We spend a lot of time asleep, so we know it’s important, but why? Sleep itself is both partially a bodily function and a behavior. We need it, we can’t function without it, and yet we have some control over the circumstances in which it happens.
The curiosity surrounding sleep has inspired years of neurological study, as researchers hope to find an elusive as-yet unidentified physiological or neural function that can’t be accomplished when animals are awake, according to UCLA sleep researcher Jerome Siegel.
More recently, researchers at the University of Rochester Medical Center discovered a particular waste-flushing system in the brain that is nearly times more active when we are asleep than while we are awake. It suggests that our brains need time to “take out the trash” overnight. This cleansing process may help explain the revitalizing powers of sleep. Sleep’s restorative nature appears to be due to the active clearance of by-products of neural activity that build up as we are awake.
Although we may not completely understand sleep, society is accepting sleep as the pillar of all-around well-being. Here are the most predominant theories of why we need sleep.
We May Need Sleep To…
Minimize risk and maximize efficiency. Scientists know that all species have times when they need to be active and times when they don’t. Species optimize their periods of inactivity in response to their environments. For example, the brown bat sleeps for 20 hours a day, waking only for a few hours at dusk, when the moths and mosquitoes that it feeds on are most active. If it spent more time awake, it would use more energy, but not be as successful at hunting. if it came out in the day it would be exposed to predatory birds that can see much better than it can, creating more risk.
Outsmart predators. Animals could still fall victim to predators even if they aren’t up and out when they are. According to the division of sleep medicine at Harvard Medical School, one of the earliest theories about why we sleep is called inactivity, adaptive or evolutionary theory. The idea is that sleep keeps animals quiet and still during the night, thereby helping them avoiding being gobbled up. Critics of this theory argue that it hardly seems safe to be unconscious in the face of an emergency, however.
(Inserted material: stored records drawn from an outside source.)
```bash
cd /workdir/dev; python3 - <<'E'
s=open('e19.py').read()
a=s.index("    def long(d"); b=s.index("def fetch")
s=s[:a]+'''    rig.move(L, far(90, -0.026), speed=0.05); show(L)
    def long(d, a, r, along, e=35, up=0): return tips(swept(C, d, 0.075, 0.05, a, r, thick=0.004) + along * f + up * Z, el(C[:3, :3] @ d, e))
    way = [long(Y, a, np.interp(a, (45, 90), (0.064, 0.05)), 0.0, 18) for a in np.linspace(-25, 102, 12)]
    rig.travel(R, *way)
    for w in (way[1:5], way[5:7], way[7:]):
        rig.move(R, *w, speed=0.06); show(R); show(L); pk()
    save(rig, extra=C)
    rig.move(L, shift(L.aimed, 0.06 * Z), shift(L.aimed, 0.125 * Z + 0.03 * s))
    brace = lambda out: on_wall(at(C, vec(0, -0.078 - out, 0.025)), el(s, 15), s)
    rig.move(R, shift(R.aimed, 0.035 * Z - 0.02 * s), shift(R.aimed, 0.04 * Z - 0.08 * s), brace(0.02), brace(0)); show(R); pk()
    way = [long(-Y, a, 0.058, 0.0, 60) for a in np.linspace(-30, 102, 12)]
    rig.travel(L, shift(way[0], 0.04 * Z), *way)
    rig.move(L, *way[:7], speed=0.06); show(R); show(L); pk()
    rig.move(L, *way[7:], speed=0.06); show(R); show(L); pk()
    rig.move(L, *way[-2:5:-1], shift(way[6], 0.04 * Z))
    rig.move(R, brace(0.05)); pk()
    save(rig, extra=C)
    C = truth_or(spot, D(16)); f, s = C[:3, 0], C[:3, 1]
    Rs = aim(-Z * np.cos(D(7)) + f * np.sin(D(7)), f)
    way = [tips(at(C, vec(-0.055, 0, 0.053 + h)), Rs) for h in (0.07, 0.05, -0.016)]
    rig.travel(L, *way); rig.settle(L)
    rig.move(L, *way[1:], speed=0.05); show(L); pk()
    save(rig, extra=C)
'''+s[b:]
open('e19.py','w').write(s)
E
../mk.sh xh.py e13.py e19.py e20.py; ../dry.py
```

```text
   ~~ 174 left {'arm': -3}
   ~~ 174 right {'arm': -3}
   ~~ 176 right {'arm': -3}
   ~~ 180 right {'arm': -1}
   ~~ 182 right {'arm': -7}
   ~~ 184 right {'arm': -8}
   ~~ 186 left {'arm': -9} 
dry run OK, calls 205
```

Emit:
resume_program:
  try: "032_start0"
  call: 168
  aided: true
Conserve energy. When food is scarce, animals and people alike, have to conserve energy. Calorie expenditure drops while asleep, causing the theory that sleep is a conservation tactic. There is also the synaptic homeostasis theory; sleep slows down specifically, the brain to conserve energy. While asleep, the synapses weaken to restore brain circuitry to baseline level of strength.
Repair and restore. This theory states that we need sleep to give our body time to recuperate from the damages of the day. According to Harvard Medical School, there is plenty of supporting evidence behind this belief. The major restorative functions in the body like muscle growth, tissue repair, protein synthesis, and growth hormone release occur mostly, or in some cases only, during sleep.
Giving more support to this theory is recent research results found that sleep essentially doubles the production of special repair cells in the brain that would help if your gray matter became injures. In mice, the more they slept, the more these repair cells multiplied.
Generally, deep sleep is considered to be the most rejuvenating, but critics contend that if the repair and restoration theory was the only reason we need to sleep, the most active people would need the most slumber, which isn’t true.
Learn. As research continues, it places more importance of sleep when it comes to child development, memory and learning – what’s known as brain plasticity.
Numerous studies have tested this theory by asking participants to complete a memorization task, such as learning a musical melody or a list of vocabulary words, then asked to take a nap or stay awake. The snooze session generally improved performance, especially where dreaming was involved. The general decline of memory — and quality of sleep — as we age, may also be a testament to this theory.
Or may it is all of the above! We can’t ignore the fact that sleep patterns vary wildly across different species, and even between members of the same species. It all indicates that sleep has more than one purpose.
While researchers may take awhile discovering more reasons why we need sleep, there is enough evidence to demonstrate that sleep is important. Sleep gives us a free boost our overall well-being. We are better mentally, physically and emotionally when we get the proper rest. Make the adjustments you need to become the best you with the help of sleep!